Relationships and Expectations

I was thinking about the story of creation from the first and second chapters of Genesis last night. God created Adam. Then he left him alone. He gave Adam a world which was full, creative, growing, and said, “All this is yours.” Then, I think, God waited. Adam looked at the world he had been given and saw, as God had before him, that it was good. But Adam noticed something. Every part of creation had a companion part, except him. And Adam was lonely. Adam told God he was lonely. I think God knew that Adam would be lonely, but that he waited until Adam acknowledged a need before he provided a remedy.

God created a woman to be a help meet to Adam. Many people have commented on what this means, exactly, but I think that maybe we can see part of what God created in the nature of women in this description. Women are very concerned with relationships, with attachments, with friends and friendships, with nurturing and caring for others. I think this may be what God meant when he created Eve to be a help meet to Adam. Adam did not have any connection to the rest of the world, except in a hierarchical sense of being over or under it, until Eve came into his life. Together they established the first human relationship in history.

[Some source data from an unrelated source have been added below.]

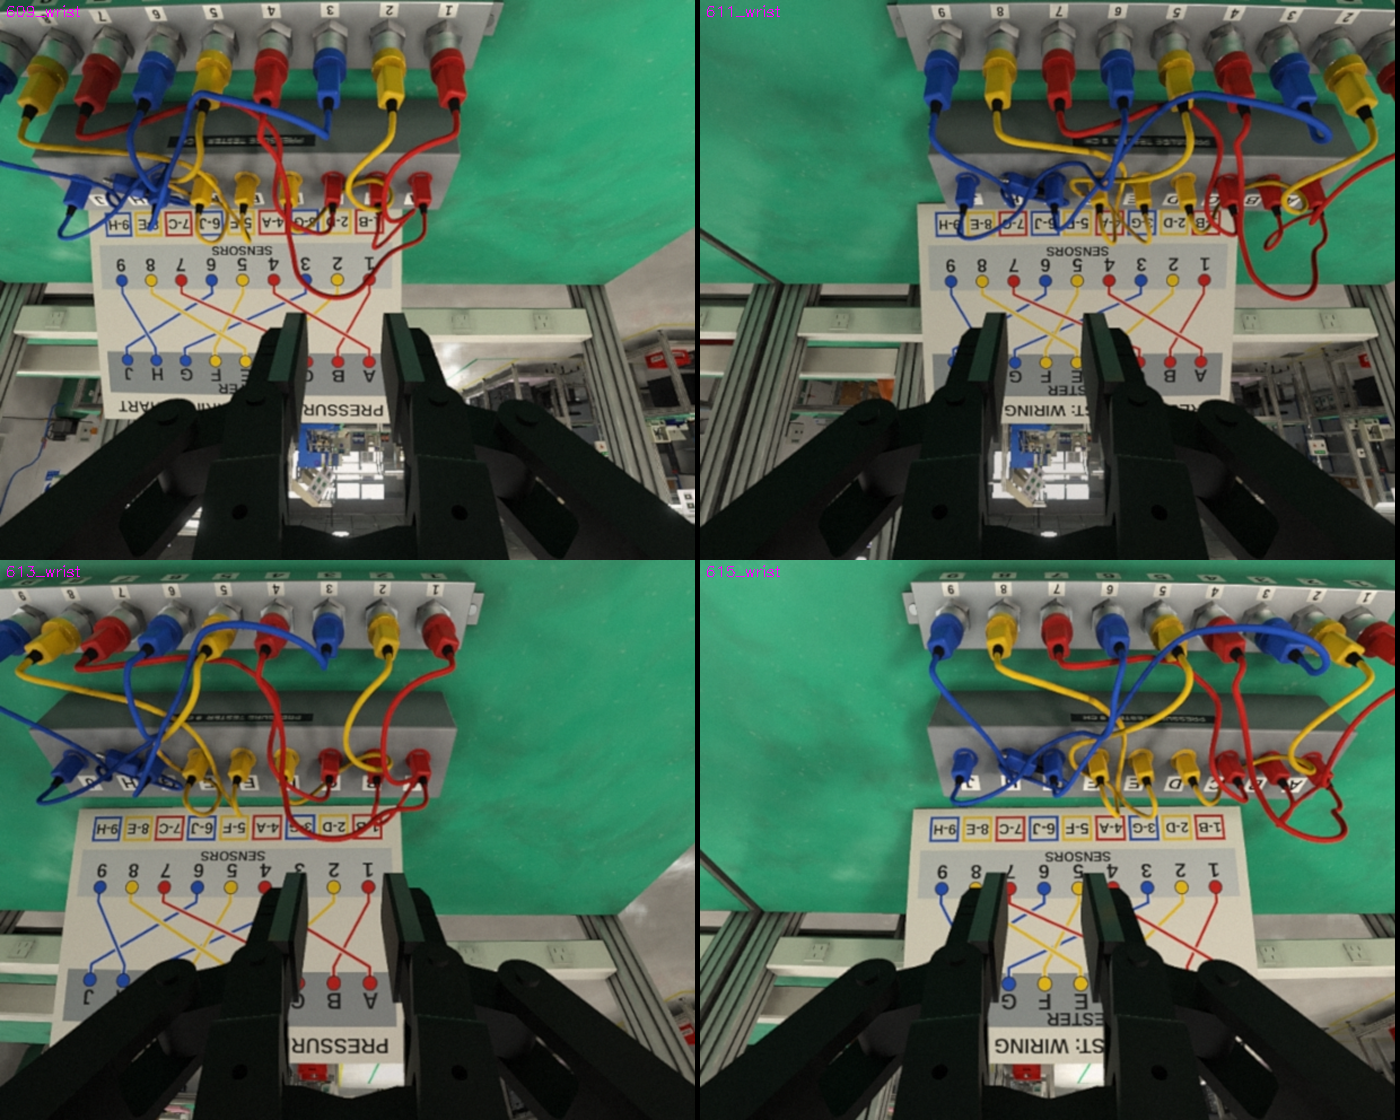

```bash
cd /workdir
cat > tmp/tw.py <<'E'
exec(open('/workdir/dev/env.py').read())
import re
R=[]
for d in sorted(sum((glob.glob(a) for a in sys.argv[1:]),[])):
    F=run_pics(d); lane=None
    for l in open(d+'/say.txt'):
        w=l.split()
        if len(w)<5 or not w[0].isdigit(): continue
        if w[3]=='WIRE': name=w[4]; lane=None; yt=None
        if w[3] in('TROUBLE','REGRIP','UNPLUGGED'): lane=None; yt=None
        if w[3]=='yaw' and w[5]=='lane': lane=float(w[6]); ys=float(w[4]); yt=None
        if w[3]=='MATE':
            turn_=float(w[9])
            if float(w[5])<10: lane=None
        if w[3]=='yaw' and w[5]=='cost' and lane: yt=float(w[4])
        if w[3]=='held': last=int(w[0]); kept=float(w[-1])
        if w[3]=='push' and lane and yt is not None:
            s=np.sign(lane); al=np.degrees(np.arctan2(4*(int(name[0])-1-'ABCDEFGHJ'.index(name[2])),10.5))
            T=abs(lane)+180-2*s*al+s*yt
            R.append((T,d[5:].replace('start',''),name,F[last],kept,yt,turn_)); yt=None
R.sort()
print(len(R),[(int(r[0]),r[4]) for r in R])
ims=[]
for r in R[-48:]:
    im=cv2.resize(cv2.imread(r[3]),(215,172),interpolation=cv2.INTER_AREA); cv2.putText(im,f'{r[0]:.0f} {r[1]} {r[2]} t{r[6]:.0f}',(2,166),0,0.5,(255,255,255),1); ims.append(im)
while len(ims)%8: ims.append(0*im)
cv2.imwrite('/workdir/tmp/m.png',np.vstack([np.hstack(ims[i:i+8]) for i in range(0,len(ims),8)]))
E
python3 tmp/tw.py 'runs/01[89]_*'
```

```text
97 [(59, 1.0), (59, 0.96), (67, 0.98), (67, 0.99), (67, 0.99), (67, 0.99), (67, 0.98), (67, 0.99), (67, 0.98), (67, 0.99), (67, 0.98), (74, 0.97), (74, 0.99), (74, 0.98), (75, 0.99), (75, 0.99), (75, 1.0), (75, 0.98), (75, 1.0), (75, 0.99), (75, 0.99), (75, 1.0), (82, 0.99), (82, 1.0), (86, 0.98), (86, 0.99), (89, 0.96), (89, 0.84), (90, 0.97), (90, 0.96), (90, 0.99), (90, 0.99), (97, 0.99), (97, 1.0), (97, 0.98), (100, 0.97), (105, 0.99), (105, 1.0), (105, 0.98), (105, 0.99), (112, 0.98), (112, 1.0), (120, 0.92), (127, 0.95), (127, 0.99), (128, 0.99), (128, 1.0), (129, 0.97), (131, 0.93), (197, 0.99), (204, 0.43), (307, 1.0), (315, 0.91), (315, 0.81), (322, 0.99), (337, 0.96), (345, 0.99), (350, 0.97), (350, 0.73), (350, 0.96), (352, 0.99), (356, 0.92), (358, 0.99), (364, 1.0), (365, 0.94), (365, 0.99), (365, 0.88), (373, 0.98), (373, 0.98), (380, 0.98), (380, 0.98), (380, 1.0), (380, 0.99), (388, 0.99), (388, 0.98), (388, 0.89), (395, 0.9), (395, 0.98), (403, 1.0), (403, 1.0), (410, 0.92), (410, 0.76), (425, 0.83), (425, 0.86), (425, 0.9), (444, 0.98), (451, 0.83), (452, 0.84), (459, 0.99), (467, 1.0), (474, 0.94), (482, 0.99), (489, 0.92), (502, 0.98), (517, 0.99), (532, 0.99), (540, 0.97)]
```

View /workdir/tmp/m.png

I think that the ability to establish and maintain relationships may be a gift from God integrated into the very nature of women. If that is true, then your concern for your friends and your family has been given to you specially, by God, in a way that can be very beneficial to those around you– every good and perfect gift comes from God.

There is also, I believe, a lesson to be learned in the story of Hannah and Samuel. Hannah lived in an age when women married young and their worth was measured by the outside world in the number of children that they bore for their husbands. Hannah was married, but she had no children. The outside world scorned her. Her husband’s second wife treated her poorly. But her husband, a man raised with the expectation that a good wife bears many children, loved her and tried to protect her from ridicule and shame. She was a woman greatly blessed to have a husband who could and would ignore the dictates of society and see her as an individual.

This was not enough for Hannah, however. She wanted a child. She wanted a child badly enough to risk the scorn of the priest who, because she prayed long and hard, thought that she was drunk. (I guess that tells us that most of the women of her day did not spend much time in public places praying.) Here again, although this time voluntarily, she acted outside the expectations of her society. I do not think that she acted outside the expectations of God, though. He heard her prayers and he responded with a promise to give her a child.

Sometimes what is right and true is not what the world around us nor even the religious leaders of our day think and believe. Sometimes we humans are abused by other humans for things we cannot help. Sometimes we are scorned for an appearance of evil or even just their perception of evil. There are two things which I see in the story of Hannah as sustaining; one which is sure. Sometimes God gives us in our lives people who will stand by us, put aside prejudices and learned responses, and love us despite what the world says or thinks. And always God will be there: loving us, listening to us, and responding to us with mercy and compassion.